1. You win both your MMPA and fraud claims—you are entitled to recover attorneys’ fees. 

2. You win your MMPA claim, but you lose the fraud claim—you are entitled to recover attorneys’ fees. 

3. You win the fraud claims, but you lose the MMPA claim—you are NOT entitled to recover attorneys’ fees. 

4. You lose both your MMPA and fraud claims—you are NOT entitled to recover attorneys’ fees. 

What Are Some Potential Defenses To An MMPA Action

The principal defense to an MMPA claim is that the transaction at issue in the lawsuit does not fall within the statute’s coverage (i.e., the plaintiff has failed to satisfy one or more of the elements discussed above).

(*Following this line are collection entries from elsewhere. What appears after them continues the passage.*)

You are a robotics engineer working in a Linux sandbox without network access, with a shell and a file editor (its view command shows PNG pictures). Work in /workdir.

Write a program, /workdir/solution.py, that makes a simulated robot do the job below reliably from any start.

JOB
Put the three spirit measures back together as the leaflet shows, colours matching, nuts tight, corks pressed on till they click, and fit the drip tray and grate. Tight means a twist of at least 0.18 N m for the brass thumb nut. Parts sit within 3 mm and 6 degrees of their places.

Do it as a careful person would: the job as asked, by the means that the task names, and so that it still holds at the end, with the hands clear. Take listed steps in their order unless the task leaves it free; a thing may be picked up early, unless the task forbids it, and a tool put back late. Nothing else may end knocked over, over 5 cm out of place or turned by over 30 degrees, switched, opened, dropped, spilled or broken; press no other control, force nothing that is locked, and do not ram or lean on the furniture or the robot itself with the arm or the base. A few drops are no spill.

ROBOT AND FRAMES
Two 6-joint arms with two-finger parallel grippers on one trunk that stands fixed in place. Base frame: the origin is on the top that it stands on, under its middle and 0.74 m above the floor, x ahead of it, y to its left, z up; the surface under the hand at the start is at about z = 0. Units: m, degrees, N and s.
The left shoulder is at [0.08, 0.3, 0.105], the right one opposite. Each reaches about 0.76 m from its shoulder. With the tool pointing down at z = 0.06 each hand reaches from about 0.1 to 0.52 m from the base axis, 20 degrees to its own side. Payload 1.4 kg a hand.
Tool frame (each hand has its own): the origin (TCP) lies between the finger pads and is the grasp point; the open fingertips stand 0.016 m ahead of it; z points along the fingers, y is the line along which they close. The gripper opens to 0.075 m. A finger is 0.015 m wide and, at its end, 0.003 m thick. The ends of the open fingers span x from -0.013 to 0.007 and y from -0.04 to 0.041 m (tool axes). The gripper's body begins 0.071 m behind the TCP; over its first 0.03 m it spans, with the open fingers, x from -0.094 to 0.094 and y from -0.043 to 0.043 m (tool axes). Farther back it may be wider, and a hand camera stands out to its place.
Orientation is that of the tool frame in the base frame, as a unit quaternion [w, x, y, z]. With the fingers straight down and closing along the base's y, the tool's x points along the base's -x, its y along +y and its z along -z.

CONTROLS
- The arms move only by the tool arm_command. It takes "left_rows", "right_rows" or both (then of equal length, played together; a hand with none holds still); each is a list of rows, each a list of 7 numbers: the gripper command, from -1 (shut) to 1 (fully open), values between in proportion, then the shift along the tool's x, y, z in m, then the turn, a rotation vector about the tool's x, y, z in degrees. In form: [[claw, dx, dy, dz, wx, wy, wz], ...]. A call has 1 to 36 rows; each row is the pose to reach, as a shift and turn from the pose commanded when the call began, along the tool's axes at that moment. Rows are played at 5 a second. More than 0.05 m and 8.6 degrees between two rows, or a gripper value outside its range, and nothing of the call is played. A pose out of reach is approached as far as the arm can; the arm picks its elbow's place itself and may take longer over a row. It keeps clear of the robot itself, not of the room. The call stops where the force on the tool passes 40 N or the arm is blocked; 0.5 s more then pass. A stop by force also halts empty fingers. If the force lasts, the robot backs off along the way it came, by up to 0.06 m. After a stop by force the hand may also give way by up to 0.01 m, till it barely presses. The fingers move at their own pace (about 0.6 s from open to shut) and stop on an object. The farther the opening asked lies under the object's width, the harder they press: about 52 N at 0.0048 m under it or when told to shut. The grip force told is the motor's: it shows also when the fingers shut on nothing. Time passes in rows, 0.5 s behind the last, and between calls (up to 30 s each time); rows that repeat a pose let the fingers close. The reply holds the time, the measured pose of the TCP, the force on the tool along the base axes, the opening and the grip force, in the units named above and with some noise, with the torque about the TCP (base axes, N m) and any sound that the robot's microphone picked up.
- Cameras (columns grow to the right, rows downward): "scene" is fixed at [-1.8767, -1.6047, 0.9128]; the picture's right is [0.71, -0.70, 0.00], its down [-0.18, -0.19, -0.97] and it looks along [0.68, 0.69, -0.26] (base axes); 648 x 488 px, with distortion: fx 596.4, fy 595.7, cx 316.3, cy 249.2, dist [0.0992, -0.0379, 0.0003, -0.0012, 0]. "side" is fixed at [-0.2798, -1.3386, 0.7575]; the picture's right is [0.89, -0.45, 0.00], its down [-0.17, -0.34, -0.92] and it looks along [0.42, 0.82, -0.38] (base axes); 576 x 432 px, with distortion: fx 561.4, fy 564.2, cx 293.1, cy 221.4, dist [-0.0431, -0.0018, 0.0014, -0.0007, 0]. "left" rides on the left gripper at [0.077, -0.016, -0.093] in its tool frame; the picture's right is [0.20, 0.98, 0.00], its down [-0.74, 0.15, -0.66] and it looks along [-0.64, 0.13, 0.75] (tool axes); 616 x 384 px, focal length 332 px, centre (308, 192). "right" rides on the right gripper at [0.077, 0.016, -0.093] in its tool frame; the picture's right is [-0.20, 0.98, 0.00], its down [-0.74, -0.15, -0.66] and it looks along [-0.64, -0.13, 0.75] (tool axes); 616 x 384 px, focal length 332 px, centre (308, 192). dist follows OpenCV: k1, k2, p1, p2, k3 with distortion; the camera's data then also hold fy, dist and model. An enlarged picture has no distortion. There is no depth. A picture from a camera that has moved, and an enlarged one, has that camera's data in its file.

For example, simple breach of contract claims or claims based on an attempted purchase of goods or services are not covered under the MMPA. You may be wondering, “what if I signed a contracted stating that I was purchasing a good or service ‘as is’”? The good news here is that contract terms stating that an item is purchased “as is” or that contain some other type of disclaimer, do not constitute valid defenses to an MMPA claim. However, it is possible for unambiguous contract terms to sometimes defeat a claim alleging defective practice. Here, the defense is less about an actual legal defense and more about the contract’s terms demonstrating that the defendant’s conduct was not deceptive. For example, if a contract for the purchase of a vehicle clearly states that the vehicle’s transmission will need rebuilt, you would have a tough time proving that the dealership deceptively hid any issues with the vehicle’s transmission. Finally, the MMPA does not apply to any transaction related to the purchase of a new residence whereby the buyer is offered and accepts in the sale’s contract an express warranty by the builder or through a third-party warranty company paid for by the builder, so long as the sale’s contract contains substantially the specified statutory disclaimer.